In the 1880s, Saratoga resembled a frontier town with seven saloons and opium dens as well as “sawmills and lumbering back in the mountains,” according to the late historian Florence Cunningham, author of “Saratoga’s First Hundred Years” (1967). Drunken brawls, some murders, a few disappearances and ghost sightings were reported along its main drag.
Despite the wild image at the turn of the 19th century, the town was also known for its industrious citizens who worked at its furniture factory, paper mills, flour mills and more.
The blacksmith exhibit in a cottage in the back of the history museum is a primer on 19th century life.
The exhibit covers the history of blacksmithing in Saratoga, including a list of blacksmiths who worked in the town and ledgers, or day books, with their service charges.
The display includes a forge, anvil, bellows and a variety of other tools — for repairing wagons, carts and plows, for shoeing horses and for the manufacture of household items like latches, keys and tongs of every conceivable size.

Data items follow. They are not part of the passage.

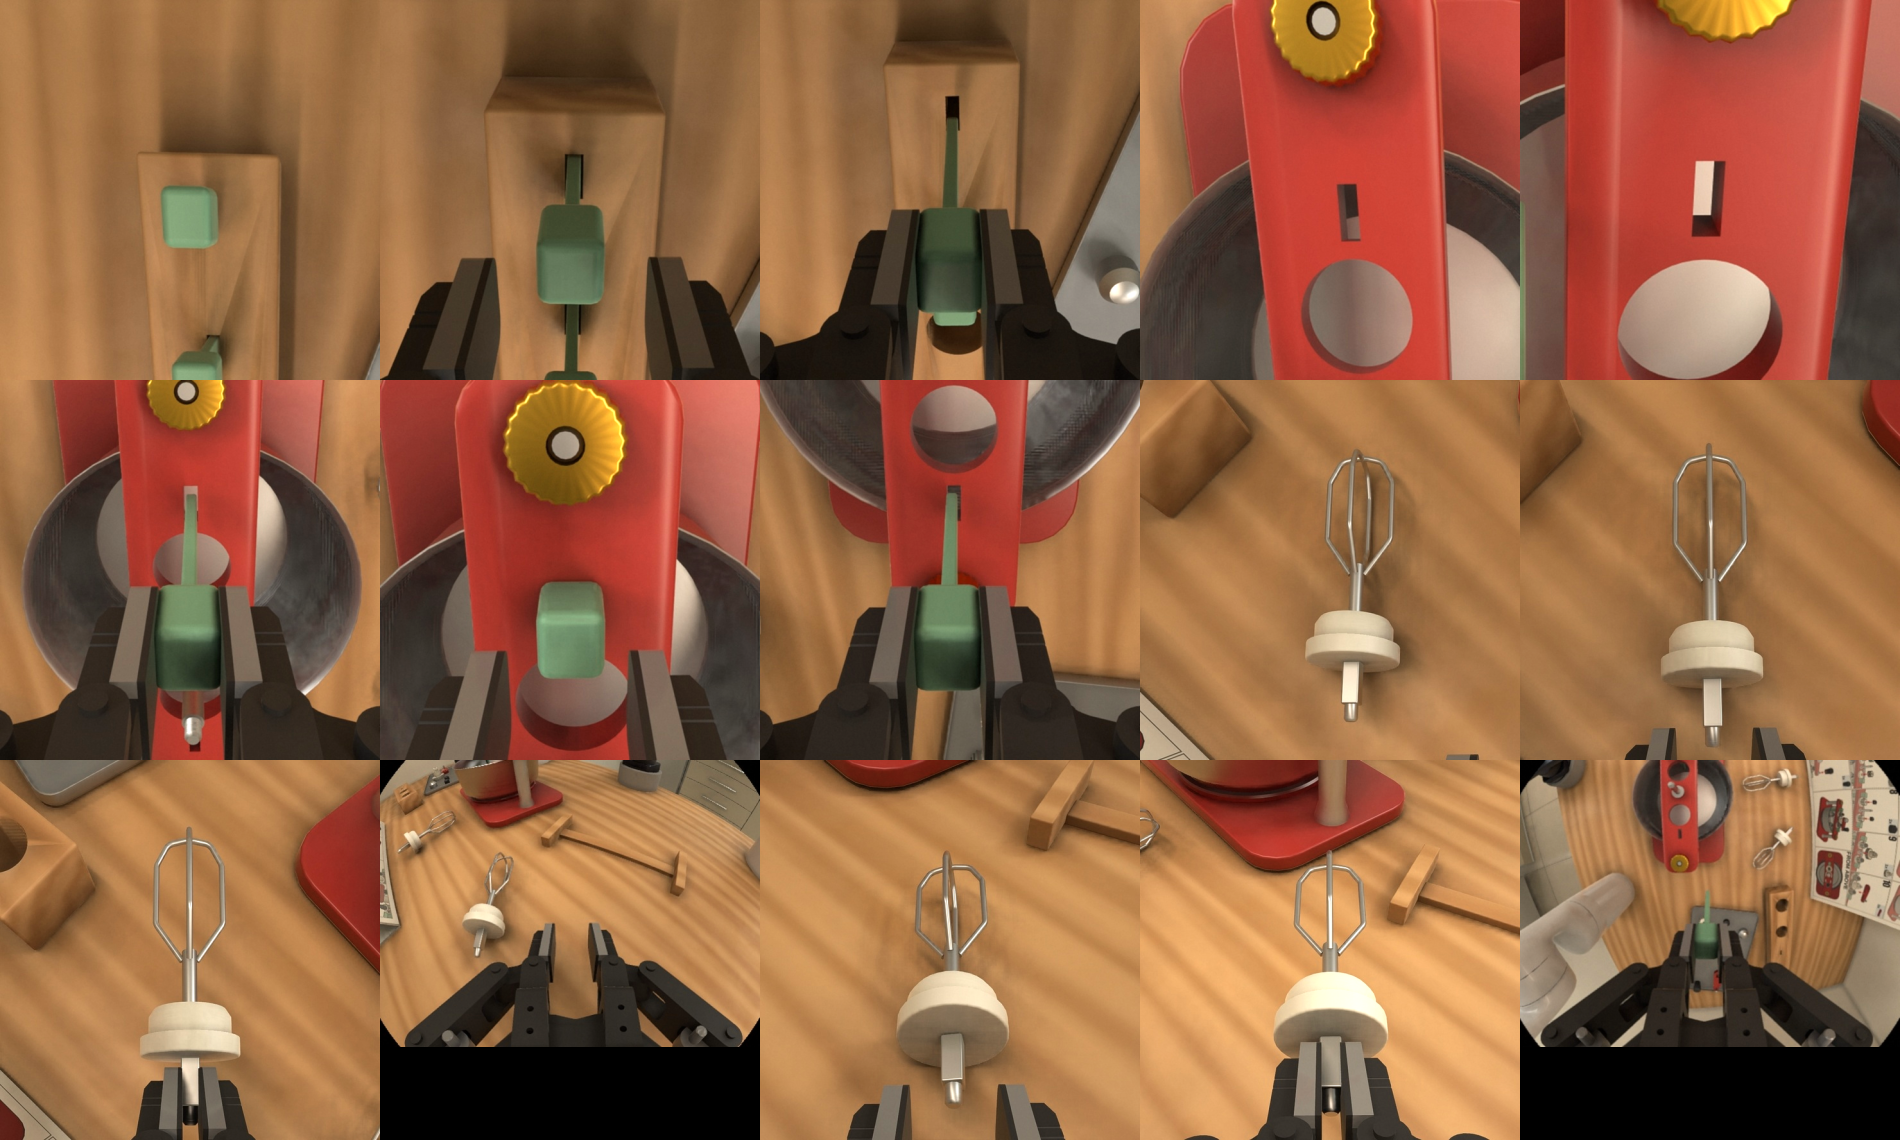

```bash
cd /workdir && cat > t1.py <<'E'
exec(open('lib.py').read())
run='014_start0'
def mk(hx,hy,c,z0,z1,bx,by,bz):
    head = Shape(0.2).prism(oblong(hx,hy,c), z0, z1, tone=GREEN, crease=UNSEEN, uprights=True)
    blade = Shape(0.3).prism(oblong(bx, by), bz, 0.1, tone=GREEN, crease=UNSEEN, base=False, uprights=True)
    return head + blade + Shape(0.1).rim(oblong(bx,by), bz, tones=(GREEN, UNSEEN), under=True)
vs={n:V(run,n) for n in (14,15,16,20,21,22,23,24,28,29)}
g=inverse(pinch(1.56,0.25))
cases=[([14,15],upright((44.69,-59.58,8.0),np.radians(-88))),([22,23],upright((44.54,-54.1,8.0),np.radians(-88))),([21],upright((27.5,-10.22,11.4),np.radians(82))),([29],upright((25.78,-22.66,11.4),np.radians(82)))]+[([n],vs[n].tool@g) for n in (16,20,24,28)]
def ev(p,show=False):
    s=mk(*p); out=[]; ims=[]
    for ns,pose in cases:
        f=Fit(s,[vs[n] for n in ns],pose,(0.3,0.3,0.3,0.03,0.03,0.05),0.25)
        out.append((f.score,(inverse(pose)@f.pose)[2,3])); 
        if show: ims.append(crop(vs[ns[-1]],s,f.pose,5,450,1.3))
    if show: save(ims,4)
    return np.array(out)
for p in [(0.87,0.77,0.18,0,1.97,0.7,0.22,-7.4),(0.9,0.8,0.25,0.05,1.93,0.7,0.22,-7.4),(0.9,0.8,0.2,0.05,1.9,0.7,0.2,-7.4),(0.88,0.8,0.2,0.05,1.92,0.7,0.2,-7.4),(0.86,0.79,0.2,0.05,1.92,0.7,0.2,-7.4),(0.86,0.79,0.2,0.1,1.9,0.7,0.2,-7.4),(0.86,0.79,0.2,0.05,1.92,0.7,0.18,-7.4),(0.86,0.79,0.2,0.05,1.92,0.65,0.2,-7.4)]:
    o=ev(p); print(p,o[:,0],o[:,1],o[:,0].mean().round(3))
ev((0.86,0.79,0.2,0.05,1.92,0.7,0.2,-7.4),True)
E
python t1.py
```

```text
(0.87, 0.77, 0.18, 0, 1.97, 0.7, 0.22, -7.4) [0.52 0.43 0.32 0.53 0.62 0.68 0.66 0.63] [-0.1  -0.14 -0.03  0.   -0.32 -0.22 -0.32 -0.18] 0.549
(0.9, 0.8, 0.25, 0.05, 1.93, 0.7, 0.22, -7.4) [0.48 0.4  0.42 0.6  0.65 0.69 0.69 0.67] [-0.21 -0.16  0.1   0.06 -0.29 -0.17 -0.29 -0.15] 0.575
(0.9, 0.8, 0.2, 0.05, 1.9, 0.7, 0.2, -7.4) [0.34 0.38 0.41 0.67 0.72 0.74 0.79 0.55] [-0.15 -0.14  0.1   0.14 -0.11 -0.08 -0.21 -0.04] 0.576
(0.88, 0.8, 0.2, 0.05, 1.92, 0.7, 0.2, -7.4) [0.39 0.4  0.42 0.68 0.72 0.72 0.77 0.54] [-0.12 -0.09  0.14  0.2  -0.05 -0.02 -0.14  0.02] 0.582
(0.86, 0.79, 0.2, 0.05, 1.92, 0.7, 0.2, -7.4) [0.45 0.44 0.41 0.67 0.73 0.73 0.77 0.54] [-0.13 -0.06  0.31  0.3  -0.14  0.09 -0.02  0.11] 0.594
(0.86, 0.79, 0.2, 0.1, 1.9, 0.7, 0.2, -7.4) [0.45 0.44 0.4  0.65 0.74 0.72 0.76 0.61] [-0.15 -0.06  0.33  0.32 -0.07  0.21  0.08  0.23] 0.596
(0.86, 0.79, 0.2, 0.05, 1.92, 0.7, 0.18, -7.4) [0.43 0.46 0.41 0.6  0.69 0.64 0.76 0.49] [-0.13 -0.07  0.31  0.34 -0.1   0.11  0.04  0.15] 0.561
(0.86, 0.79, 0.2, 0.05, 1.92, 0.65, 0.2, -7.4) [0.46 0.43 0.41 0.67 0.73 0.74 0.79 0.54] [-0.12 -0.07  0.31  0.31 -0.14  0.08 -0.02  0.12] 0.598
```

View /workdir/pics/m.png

This stop alone makes the day trip fun and enlightening, especially for those of us who cannot tell a saw from a nail.
On the walk, you’ll run into the works of pioneering American architect, Julia Morgan (1872-1957), whose sculpted face looks out at us from the entrance to Saratoga Foothill Club.
The first female admitted to the École Nationale Supérieure des Beaux-Arts in Paris as well as the first licensed female architect in California, Morgan designed the club, Saratoga Federated Church, and several homes around town.
Her other notable works around the Bay Area and California include Berkeley City Club, the Chapel of the Chimes in Oakland and the Hearst Castle in San Luis Obispo County.
Speaking of icons, you must visit the village library on historic Oak Street. Captured in two iconic photographs by Ansel Adams, this first Saratoga library is an early example of 20th-century civic architecture designed by the renowned Eldridge Spencer.
Finished with cinder block and built to ward off fire, the library is listed in the National Register of Historic Places.
Today, the mills are long gone and the mineral springs are closed off by the San Jose Water Company, but Saratoga still has a more rural aesthetic.
In its older residential enclaves, electrical wires run above houses and backyards. Street lighting is not ubiquitous, and many of its roadways do not have sidewalks.
This antediluvian town knows — and that, too, is part of its multimillion-dollar charm — that in a world of rapidly upgrading software and all-subsuming artificial intelligence, natural wisdom must be nurtured and celebrated.